After swallowing it with a mouthful of tap water do I throw my dirty hair up in a messy bun on the top of my head, adding some light makeup to my face to try and make myself look a little bit more alive. 

Usually, I went makeup-free pretty much all the time, at least since I got together with Conor. I just don't feel as if I've got something to prove and Conor likes it better natural so why bother. But now I don't feel anywhere near comfortable in my own skin, the treatment making me look pretty much unrecognisable. 

"Jack, you seen my bomber, bro?"

 Conor's voice can be heard from downstairs and I sigh, finishing my face off quickly so that I'll get to say bye before he goes out again. 

I jog down the beige carpeted stairs, spotting Conor stood in the kitchen talking to Jack who's sat on the sofa in the lounge. 

"I just don't know if she'll think it's a good idea though"

"Conor..."

Jack nods over at me making me stop as both the brothers' attention turns to me. 

"Oh, hey baby. I thought you were asleep"

Why is he acting strange all of a sudden? 

"Naah, you going out?" 

I walk up to him and he gets the hint, wrapping his arms around my waist, quickly pulling me into a hug. Honestly, I don't think there's anything better than Conor's hugs. 

"Yeah, got some rehearsals but I'll be back before you notice I'm gone, okay?" 

He lifts me up on to the kitchen counter and I instantly get flashbacks from like one of the first nights that we spent together.
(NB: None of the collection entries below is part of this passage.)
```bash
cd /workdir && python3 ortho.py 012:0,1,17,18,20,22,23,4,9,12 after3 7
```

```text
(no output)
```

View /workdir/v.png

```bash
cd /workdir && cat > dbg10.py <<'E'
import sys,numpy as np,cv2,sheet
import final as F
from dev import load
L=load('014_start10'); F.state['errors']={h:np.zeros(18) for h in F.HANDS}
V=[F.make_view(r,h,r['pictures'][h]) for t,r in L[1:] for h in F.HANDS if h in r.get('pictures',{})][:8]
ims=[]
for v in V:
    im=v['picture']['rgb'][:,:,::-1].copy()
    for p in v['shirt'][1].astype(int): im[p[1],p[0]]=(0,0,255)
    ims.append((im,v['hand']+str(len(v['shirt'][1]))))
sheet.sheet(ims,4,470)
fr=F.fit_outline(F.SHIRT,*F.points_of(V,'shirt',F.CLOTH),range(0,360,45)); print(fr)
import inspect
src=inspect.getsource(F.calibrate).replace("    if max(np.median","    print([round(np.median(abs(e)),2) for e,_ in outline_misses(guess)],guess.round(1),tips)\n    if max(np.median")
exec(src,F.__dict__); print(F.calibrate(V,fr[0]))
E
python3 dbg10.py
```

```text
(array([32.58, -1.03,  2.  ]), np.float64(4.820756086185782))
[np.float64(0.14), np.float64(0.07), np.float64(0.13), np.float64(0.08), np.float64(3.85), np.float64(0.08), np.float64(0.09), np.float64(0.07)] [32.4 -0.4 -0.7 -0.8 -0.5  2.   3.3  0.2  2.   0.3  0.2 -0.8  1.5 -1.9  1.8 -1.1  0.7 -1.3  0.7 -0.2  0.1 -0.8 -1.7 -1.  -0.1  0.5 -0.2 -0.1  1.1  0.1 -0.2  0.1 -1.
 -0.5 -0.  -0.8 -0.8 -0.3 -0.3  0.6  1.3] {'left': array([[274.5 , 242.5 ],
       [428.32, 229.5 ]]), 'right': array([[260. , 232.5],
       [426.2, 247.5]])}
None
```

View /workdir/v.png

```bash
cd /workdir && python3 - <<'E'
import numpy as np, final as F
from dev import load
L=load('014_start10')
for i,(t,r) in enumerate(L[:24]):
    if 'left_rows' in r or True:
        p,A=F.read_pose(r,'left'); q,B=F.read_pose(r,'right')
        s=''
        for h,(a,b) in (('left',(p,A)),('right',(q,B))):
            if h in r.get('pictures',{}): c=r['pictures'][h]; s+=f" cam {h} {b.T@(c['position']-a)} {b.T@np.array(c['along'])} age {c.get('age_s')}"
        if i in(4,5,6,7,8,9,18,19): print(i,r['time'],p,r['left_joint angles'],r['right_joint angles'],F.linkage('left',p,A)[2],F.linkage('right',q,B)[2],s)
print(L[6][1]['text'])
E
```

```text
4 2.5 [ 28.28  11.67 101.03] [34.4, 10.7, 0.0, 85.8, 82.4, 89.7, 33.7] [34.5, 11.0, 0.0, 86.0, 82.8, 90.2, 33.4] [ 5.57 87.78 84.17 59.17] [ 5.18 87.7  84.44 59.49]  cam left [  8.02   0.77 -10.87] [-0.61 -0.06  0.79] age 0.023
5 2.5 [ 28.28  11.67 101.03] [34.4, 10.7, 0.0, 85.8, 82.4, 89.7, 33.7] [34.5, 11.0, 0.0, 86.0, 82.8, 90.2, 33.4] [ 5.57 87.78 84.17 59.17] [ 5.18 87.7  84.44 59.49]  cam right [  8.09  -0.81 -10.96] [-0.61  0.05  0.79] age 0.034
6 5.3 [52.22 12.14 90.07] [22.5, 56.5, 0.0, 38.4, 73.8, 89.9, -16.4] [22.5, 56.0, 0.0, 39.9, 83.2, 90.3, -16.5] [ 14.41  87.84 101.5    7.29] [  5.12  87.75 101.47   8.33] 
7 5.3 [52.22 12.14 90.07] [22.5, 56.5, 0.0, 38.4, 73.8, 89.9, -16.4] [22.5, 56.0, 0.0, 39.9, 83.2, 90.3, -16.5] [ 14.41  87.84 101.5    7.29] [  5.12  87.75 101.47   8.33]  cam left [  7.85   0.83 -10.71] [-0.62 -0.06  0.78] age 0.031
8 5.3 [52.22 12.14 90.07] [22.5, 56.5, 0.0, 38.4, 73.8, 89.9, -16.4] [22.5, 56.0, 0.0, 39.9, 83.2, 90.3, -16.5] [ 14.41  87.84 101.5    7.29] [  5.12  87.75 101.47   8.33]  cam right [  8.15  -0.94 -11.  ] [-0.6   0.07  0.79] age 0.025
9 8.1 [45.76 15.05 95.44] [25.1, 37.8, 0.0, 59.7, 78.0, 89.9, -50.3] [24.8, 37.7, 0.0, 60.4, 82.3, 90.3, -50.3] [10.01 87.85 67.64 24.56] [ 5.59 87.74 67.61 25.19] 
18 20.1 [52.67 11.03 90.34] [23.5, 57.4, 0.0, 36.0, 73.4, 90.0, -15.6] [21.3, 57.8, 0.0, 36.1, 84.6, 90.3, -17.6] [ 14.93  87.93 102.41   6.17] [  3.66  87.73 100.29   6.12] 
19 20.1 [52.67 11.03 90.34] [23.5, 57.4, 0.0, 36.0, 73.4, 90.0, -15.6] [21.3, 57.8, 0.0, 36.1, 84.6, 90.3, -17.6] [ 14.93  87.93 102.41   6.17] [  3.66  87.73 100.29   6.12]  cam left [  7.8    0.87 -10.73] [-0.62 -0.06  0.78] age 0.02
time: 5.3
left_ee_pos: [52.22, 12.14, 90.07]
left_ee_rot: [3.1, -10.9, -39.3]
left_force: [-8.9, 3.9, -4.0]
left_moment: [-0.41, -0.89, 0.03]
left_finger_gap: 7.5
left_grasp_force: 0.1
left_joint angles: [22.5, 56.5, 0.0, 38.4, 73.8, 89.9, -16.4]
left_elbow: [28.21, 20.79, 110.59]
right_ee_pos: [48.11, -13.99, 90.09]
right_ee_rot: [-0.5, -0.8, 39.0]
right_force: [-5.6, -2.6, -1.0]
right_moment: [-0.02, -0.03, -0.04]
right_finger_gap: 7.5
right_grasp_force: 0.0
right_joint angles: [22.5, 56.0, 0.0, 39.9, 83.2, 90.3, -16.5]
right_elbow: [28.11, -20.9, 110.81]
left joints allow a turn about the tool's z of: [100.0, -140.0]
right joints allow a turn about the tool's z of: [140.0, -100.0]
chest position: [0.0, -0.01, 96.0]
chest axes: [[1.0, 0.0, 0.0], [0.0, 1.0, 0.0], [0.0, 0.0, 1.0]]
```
Yet this time he's sober and his brother is sat in the same room quite literally. 

"But I haven't seen you in ages"

I pout and he sighs, pushing a stray strand of my hair behind my ear before leaning his forehead against mine. He'd been really busy lately, meetings and studio sessions making him pretty much have to sleep in his studio. Not that he slept but you get what I mean. 

"I'll get back before dinner and then we can go out and eat together like we used to" 

If it wasn't for the fact that I know he's only saying this to make me feel better about the situation would I actually be happy for real. But that isn't the case, Conor most likely won't get back in time and I'll have to spend the evening alone as usual. Still, I always hope he'll change, that one day will be the one and he'll keep his promise.